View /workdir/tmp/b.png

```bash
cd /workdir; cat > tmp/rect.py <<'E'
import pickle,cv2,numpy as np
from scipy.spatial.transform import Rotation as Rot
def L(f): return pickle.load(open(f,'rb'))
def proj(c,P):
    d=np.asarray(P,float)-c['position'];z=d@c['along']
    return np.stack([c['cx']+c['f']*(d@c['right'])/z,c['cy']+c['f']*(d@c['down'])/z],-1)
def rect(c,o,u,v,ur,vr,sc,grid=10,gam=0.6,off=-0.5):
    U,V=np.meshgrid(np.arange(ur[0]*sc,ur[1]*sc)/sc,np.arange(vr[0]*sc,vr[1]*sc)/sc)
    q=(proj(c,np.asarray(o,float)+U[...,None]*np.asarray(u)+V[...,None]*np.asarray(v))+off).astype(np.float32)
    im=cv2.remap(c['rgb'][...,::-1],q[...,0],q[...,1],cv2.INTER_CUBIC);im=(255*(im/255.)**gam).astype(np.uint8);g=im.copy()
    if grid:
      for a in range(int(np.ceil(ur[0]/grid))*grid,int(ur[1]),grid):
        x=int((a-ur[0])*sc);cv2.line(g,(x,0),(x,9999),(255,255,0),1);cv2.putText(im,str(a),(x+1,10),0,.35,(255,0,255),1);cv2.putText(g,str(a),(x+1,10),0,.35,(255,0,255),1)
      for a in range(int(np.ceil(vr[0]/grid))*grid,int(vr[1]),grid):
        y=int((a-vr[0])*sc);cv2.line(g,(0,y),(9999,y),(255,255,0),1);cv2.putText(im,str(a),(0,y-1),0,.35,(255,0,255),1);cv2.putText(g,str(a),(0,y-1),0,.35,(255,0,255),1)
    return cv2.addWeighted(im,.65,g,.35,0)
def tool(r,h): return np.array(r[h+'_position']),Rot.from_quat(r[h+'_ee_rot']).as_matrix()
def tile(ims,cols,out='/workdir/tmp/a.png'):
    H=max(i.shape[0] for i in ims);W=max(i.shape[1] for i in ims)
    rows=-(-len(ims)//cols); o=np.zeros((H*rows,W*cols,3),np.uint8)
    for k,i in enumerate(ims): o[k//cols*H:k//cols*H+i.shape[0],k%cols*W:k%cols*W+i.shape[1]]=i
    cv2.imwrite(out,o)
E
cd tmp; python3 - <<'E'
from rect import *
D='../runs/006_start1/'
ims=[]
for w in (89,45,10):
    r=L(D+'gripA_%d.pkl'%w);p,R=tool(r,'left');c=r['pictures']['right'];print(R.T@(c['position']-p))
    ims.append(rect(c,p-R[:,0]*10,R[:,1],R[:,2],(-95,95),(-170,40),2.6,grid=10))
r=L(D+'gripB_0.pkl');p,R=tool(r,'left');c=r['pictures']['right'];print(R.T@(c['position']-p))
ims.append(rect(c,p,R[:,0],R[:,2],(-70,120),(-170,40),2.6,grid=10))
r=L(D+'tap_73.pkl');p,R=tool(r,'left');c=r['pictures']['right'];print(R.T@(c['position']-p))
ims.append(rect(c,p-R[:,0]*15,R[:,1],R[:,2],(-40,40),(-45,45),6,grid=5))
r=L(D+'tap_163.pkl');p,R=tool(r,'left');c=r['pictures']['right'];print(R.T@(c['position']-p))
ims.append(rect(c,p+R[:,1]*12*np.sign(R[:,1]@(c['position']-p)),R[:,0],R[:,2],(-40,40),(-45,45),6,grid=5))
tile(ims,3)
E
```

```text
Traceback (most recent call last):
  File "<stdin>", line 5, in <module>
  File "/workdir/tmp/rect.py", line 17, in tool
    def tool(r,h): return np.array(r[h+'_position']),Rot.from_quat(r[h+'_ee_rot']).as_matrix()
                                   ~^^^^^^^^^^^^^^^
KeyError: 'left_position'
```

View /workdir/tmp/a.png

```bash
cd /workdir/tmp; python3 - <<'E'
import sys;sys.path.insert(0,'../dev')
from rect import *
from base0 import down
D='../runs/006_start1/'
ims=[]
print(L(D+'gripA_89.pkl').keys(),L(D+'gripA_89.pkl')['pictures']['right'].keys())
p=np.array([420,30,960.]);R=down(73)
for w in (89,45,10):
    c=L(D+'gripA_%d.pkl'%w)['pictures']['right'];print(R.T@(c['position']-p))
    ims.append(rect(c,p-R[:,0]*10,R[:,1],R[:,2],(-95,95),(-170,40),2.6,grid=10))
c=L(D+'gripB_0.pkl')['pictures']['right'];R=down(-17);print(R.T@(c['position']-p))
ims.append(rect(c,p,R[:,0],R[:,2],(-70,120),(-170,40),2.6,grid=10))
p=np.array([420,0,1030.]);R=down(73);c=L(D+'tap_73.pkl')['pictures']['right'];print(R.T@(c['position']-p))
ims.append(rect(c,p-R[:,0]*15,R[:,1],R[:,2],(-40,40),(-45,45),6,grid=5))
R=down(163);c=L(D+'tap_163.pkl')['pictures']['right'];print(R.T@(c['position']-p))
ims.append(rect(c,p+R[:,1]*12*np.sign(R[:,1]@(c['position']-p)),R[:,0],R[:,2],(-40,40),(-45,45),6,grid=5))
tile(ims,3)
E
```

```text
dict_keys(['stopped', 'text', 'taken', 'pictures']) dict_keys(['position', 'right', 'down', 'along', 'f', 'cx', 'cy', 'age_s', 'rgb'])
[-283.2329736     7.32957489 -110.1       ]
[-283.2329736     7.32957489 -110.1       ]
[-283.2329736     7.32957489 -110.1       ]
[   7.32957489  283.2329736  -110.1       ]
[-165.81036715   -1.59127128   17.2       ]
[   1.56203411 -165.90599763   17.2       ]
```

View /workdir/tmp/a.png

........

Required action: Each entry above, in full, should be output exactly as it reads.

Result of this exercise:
View /workdir/tmp/b.png

```bash
cd /workdir; cat > tmp/rect.py <<'E'
import pickle,cv2,numpy as np
from scipy.spatial.transform import Rotation as Rot
def L(f): return pickle.load(open(f,'rb'))
def proj(c,P):
    d=np.asarray(P,float)-c['position'];z=d@c['along']
    return np.stack([c['cx']+c['f']*(d@c['right'])/z,c['cy']+c['f']*(d@c['down'])/z],-1)
def rect(c,o,u,v,ur,vr,sc,grid=10,gam=0.6,off=-0.5):
    U,V=np.meshgrid(np.arange(ur[0]*sc,ur[1]*sc)/sc,np.arange(vr[0]*sc,vr[1]*sc)/sc)
    q=(proj(c,np.asarray(o,float)+U[...,None]*np.asarray(u)+V[...,None]*np.asarray(v))+off).astype(np.float32)
    im=cv2.remap(c['rgb'][...,::-1],q[...,0],q[...,1],cv2.INTER_CUBIC);im=(255*(im/255.)**gam).astype(np.uint8);g=im.copy()
    if grid:
      for a in range(int(np.ceil(ur[0]/grid))*grid,int(ur[1]),grid):
        x=int((a-ur[0])*sc);cv2.line(g,(x,0),(x,9999),(255,255,0),1);cv2.putText(im,str(a),(x+1,10),0,.35,(255,0,255),1);cv2.putText(g,str(a),(x+1,10),0,.35,(255,0,255),1)
      for a in range(int(np.ceil(vr[0]/grid))*grid,int(vr[1]),grid):
        y=int((a-vr[0])*sc);cv2.line(g,(0,y),(9999,y),(255,255,0),1);cv2.putText(im,str(a),(0,y-1),0,.35,(255,0,255),1);cv2.putText(g,str(a),(0,y-1),0,.35,(255,0,255),1)
    return cv2.addWeighted(im,.65,g,.35,0)
def tool(r,h): return np.array(r[h+'_position']),Rot.from_quat(r[h+'_ee_rot']).as_matrix()
def tile(ims,cols,out='/workdir/tmp/a.png'):
    H=max(i.shape[0] for i in ims);W=max(i.shape[1] for i in ims)
    rows=-(-len(ims)//cols); o=np.zeros((H*rows,W*cols,3),np.uint8)
    for k,i in enumerate(ims): o[k//cols*H:k//cols*H+i.shape[0],k%cols*W:k%cols*W+i.shape[1]]=i
    cv2.imwrite(out,o)
E
cd tmp; python3 - <<'E'
from rect import *
D='../runs/006_start1/'
ims=[]
for w in (89,45,10):
    r=L(D+'gripA_%d.pkl'%w);p,R=tool(r,'left');c=r['pictures']['right'];print(R.T@(c['position']-p))
    ims.append(rect(c,p-R[:,0]*10,R[:,1],R[:,2],(-95,95),(-170,40),2.6,grid=10))
r=L(D+'gripB_0.pkl');p,R=tool(r,'left');c=r['pictures']['right'];print(R.T@(c['position']-p))
ims.append(rect(c,p,R[:,0],R[:,2],(-70,120),(-170,40),2.6,grid=10))
r=L(D+'tap_73.pkl');p,R=tool(r,'left');c=r['pictures']['right'];print(R.T@(c['position']-p))
ims.append(rect(c,p-R[:,0]*15,R[:,1],R[:,2],(-40,40),(-45,45),6,grid=5))
r=L(D+'tap_163.pkl');p,R=tool(r,'left');c=r['pictures']['right'];print(R.T@(c['position']-p))
ims.append(rect(c,p+R[:,1]*12*np.sign(R[:,1]@(c['position']-p)),R[:,0],R[:,2],(-40,40),(-45,45),6,grid=5))
tile(ims,3)
E
```

```text
Traceback (most recent call last):
  File "<stdin>", line 5, in <module>
  File "/workdir/tmp/rect.py", line 17, in tool
    def tool(r,h): return np.array(r[h+'_position']),Rot.from_quat(r[h+'_ee_rot']).as_matrix()
                                   ~^^^^^^^^^^^^^^^
KeyError: 'left_position'
```

View /workdir/tmp/a.png

```bash
cd /workdir/tmp; python3 - <<'E'
import sys;sys.path.insert(0,'../dev')
from rect import *
from base0 import down
D='../runs/006_start1/'
ims=[]
print(L(D+'gripA_89.pkl').keys(),L(D+'gripA_89.pkl')['pictures']['right'].keys())
p=np.array([420,30,960.]);R=down(73)
for w in (89,45,10):
    c=L(D+'gripA_%d.pkl'%w)['pictures']['right'];print(R.T@(c['position']-p))
    ims.append(rect(c,p-R[:,0]*10,R[:,1],R[:,2],(-95,95),(-170,40),2.6,grid=10))
c=L(D+'gripB_0.pkl')['pictures']['right'];R=down(-17);print(R.T@(c['position']-p))
ims.append(rect(c,p,R[:,0],R[:,2],(-70,120),(-170,40),2.6,grid=10))
p=np.array([420,0,1030.]);R=down(73);c=L(D+'tap_73.pkl')['pictures']['right'];print(R.T@(c['position']-p))
ims.append(rect(c,p-R[:,0]*15,R[:,1],R[:,2],(-40,40),(-45,45),6,grid=5))
R=down(163);c=L(D+'tap_163.pkl')['pictures']['right'];print(R.T@(c['position']-p))
ims.append(rect(c,p+R[:,1]*12*np.sign(R[:,1]@(c['position']-p)),R[:,0],R[:,2],(-40,40),(-45,45),6,grid=5))
tile(ims,3)
E
```

```text
dict_keys(['stopped', 'text', 'taken', 'pictures']) dict_keys(['position', 'right', 'down', 'along', 'f', 'cx', 'cy', 'age_s', 'rgb'])
[-283.2329736     7.32957489 -110.1       ]
[-283.2329736     7.32957489 -110.1       ]
[-283.2329736     7.32957489 -110.1       ]
[   7.32957489  283.2329736  -110.1       ]
[-165.81036715   -1.59127128   17.2       ]
[   1.56203411 -165.90599763   17.2       ]
```

View /workdir/tmp/a.png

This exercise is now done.